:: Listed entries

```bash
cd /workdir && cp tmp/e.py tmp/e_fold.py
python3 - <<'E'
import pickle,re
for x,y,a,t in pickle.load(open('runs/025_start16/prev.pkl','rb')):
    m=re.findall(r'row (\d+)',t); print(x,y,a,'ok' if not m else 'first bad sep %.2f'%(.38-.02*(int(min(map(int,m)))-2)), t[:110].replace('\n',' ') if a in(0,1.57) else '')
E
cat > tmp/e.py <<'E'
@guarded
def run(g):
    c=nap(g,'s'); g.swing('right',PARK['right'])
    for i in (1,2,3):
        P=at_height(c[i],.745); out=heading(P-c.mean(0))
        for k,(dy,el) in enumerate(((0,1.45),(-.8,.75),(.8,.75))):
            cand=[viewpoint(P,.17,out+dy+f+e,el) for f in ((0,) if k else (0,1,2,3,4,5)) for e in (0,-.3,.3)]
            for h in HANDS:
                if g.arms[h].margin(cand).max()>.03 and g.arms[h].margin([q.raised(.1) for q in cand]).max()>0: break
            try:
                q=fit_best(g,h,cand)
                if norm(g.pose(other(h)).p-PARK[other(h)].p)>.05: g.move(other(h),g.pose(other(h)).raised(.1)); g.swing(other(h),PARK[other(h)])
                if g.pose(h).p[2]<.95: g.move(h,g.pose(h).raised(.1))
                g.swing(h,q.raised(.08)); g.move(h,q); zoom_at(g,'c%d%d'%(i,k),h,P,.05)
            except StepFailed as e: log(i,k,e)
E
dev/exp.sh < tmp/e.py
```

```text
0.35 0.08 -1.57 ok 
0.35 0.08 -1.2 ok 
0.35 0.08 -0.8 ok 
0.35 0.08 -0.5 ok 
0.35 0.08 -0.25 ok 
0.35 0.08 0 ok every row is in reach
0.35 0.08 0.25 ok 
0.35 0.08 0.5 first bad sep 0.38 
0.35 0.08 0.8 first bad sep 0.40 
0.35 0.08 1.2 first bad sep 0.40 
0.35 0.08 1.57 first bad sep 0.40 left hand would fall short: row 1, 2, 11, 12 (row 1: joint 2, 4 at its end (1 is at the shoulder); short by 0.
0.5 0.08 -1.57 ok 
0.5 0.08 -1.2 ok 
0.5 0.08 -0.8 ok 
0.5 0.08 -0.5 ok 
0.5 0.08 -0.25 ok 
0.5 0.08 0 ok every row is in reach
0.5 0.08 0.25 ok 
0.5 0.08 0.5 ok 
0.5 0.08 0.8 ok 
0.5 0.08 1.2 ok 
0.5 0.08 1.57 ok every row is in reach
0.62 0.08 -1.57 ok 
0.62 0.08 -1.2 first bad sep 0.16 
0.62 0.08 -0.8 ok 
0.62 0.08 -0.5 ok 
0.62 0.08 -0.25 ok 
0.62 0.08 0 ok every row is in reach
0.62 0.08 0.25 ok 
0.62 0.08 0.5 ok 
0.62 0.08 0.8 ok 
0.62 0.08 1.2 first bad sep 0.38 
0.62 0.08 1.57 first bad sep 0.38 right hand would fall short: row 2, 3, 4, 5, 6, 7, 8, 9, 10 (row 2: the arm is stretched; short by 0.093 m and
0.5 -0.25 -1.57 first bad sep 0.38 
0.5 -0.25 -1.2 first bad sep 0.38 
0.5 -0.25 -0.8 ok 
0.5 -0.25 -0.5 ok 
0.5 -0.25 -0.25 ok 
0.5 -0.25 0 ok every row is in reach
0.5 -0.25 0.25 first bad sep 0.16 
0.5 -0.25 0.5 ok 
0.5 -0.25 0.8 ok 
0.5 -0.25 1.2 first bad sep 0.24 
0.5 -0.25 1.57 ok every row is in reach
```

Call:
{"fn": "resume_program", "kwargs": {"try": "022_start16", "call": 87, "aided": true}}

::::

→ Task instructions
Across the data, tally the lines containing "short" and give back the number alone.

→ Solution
2